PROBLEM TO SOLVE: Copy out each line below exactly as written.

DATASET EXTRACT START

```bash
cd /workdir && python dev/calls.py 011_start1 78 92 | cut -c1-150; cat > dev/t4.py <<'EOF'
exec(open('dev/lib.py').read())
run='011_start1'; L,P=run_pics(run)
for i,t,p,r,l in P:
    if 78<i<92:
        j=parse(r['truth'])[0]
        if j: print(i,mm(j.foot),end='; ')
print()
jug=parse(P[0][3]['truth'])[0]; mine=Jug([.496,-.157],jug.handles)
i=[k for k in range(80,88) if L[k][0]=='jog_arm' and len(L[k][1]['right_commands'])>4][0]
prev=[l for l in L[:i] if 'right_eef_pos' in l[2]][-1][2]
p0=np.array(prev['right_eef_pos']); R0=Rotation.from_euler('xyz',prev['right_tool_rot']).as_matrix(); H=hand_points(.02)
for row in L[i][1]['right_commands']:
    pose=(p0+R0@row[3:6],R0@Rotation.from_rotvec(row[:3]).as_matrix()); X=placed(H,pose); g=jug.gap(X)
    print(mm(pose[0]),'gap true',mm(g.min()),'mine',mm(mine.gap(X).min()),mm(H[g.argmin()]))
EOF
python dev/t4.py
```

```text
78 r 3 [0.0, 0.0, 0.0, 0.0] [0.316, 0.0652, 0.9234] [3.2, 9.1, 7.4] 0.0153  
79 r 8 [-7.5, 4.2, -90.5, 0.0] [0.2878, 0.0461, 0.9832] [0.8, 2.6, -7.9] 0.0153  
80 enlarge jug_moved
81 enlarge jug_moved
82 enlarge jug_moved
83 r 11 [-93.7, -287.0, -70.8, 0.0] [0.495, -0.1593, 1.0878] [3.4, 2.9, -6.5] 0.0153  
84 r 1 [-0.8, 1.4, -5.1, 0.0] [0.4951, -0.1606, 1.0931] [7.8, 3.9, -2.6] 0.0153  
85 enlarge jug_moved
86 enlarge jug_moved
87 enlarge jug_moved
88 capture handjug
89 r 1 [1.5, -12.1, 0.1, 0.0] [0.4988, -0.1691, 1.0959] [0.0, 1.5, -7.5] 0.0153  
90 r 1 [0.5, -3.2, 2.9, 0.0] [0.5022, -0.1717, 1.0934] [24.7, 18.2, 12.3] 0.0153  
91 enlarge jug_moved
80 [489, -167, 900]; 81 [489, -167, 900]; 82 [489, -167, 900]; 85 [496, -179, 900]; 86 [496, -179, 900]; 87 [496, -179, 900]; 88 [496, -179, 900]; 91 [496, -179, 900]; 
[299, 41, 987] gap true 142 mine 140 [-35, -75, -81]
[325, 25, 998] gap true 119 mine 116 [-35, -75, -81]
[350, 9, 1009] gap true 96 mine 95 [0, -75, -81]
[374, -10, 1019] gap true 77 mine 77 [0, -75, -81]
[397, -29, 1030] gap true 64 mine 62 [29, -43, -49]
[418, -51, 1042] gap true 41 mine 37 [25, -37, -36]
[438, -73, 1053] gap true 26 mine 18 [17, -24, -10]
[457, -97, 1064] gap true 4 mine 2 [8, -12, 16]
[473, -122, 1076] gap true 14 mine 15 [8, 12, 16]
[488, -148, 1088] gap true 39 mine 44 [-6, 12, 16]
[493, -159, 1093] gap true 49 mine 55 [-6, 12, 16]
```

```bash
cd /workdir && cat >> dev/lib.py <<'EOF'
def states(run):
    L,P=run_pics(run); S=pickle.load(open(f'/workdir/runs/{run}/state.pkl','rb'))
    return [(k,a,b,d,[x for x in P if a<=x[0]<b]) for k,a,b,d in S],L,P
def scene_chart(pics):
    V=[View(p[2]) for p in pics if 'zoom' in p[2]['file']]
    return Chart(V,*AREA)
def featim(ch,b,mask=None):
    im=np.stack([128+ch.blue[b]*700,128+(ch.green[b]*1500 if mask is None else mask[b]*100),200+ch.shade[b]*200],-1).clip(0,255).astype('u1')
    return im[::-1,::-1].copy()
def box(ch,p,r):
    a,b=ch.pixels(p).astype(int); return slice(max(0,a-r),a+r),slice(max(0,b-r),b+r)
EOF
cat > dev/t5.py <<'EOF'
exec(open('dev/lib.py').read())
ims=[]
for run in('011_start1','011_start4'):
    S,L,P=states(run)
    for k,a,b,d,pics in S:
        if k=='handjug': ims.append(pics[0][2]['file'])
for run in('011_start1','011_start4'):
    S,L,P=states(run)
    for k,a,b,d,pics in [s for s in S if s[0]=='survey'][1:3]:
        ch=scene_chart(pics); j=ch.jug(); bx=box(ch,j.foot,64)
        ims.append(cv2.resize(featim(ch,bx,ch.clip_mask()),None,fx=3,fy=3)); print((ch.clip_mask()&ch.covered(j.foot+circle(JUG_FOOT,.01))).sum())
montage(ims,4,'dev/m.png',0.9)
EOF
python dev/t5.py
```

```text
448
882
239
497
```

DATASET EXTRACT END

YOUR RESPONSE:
```bash
cd /workdir && python dev/calls.py 011_start1 78 92 | cut -c1-150; cat > dev/t4.py <<'EOF'
exec(open('dev/lib.py').read())
run='011_start1'; L,P=run_pics(run)
for i,t,p,r,l in P:
    if 78<i<92:
        j=parse(r['truth'])[0]
        if j: print(i,mm(j.foot),end='; ')
print()
jug=parse(P[0][3]['truth'])[0]; mine=Jug([.496,-.157],jug.handles)
i=[k for k in range(80,88) if L[k][0]=='jog_arm' and len(L[k][1]['right_commands'])>4][0]
prev=[l for l in L[:i] if 'right_eef_pos' in l[2]][-1][2]
p0=np.array(prev['right_eef_pos']); R0=Rotation.from_euler('xyz',prev['right_tool_rot']).as_matrix(); H=hand_points(.02)
for row in L[i][1]['right_commands']:
    pose=(p0+R0@row[3:6],R0@Rotation.from_rotvec(row[:3]).as_matrix()); X=placed(H,pose); g=jug.gap(X)
    print(mm(pose[0]),'gap true',mm(g.min()),'mine',mm(mine.gap(X).min()),mm(H[g.argmin()]))
EOF
python dev/t4.py
```

```text
78 r 3 [0.0, 0.0, 0.0, 0.0] [0.316, 0.0652, 0.9234] [3.2, 9.1, 7.4] 0.0153  
79 r 8 [-7.5, 4.2, -90.5, 0.0] [0.2878, 0.0461, 0.9832] [0.8, 2.6, -7.9] 0.0153  
80 enlarge jug_moved
81 enlarge jug_moved
82 enlarge jug_moved
83 r 11 [-93.7, -287.0, -70.8, 0.0] [0.495, -0.1593, 1.0878] [3.4, 2.9, -6.5] 0.0153  
84 r 1 [-0.8, 1.4, -5.1, 0.0] [0.4951, -0.1606, 1.0931] [7.8, 3.9, -2.6] 0.0153  
85 enlarge jug_moved
86 enlarge jug_moved
87 enlarge jug_moved
88 capture handjug
89 r 1 [1.5, -12.1, 0.1, 0.0] [0.4988, -0.1691, 1.0959] [0.0, 1.5, -7.5] 0.0153  
90 r 1 [0.5, -3.2, 2.9, 0.0] [0.5022, -0.1717, 1.0934] [24.7, 18.2, 12.3] 0.0153  
91 enlarge jug_moved
80 [489, -167, 900]; 81 [489, -167, 900]; 82 [489, -167, 900]; 85 [496, -179, 900]; 86 [496, -179, 900]; 87 [496, -179, 900]; 88 [496, -179, 900]; 91 [496, -179, 900]; 
[299, 41, 987] gap true 142 mine 140 [-35, -75, -81]
[325, 25, 998] gap true 119 mine 116 [-35, -75, -81]
[350, 9, 1009] gap true 96 mine 95 [0, -75, -81]
[374, -10, 1019] gap true 77 mine 77 [0, -75, -81]
[397, -29, 1030] gap true 64 mine 62 [29, -43, -49]
[418, -51, 1042] gap true 41 mine 37 [25, -37, -36]
[438, -73, 1053] gap true 26 mine 18 [17, -24, -10]
[457, -97, 1064] gap true 4 mine 2 [8, -12, 16]
[473, -122, 1076] gap true 14 mine 15 [8, 12, 16]
[488, -148, 1088] gap true 39 mine 44 [-6, 12, 16]
[493, -159, 1093] gap true 49 mine 55 [-6, 12, 16]
```

```bash
cd /workdir && cat >> dev/lib.py <<'EOF'
def states(run):
    L,P=run_pics(run); S=pickle.load(open(f'/workdir/runs/{run}/state.pkl','rb'))
    return [(k,a,b,d,[x for x in P if a<=x[0]<b]) for k,a,b,d in S],L,P
def scene_chart(pics):
    V=[View(p[2]) for p in pics if 'zoom' in p[2]['file']]
    return Chart(V,*AREA)
def featim(ch,b,mask=None):
    im=np.stack([128+ch.blue[b]*700,128+(ch.green[b]*1500 if mask is None else mask[b]*100),200+ch.shade[b]*200],-1).clip(0,255).astype('u1')
    return im[::-1,::-1].copy()
def box(ch,p,r):
    a,b=ch.pixels(p).astype(int); return slice(max(0,a-r),a+r),slice(max(0,b-r),b+r)
EOF
cat > dev/t5.py <<'EOF'
exec(open('dev/lib.py').read())
ims=[]
for run in('011_start1','011_start4'):
    S,L,P=states(run)
    for k,a,b,d,pics in S:
        if k=='handjug': ims.append(pics[0][2]['file'])
for run in('011_start1','011_start4'):
    S,L,P=states(run)
    for k,a,b,d,pics in [s for s in S if s[0]=='survey'][1:3]:
        ch=scene_chart(pics); j=ch.jug(); bx=box(ch,j.foot,64)
        ims.append(cv2.resize(featim(ch,bx,ch.clip_mask()),None,fx=3,fy=3)); print((ch.clip_mask()&ch.covered(j.foot+circle(JUG_FOOT,.01))).sum())
montage(ims,4,'dev/m.png',0.9)
EOF
python dev/t5.py
```

```text
448
882
239
497
```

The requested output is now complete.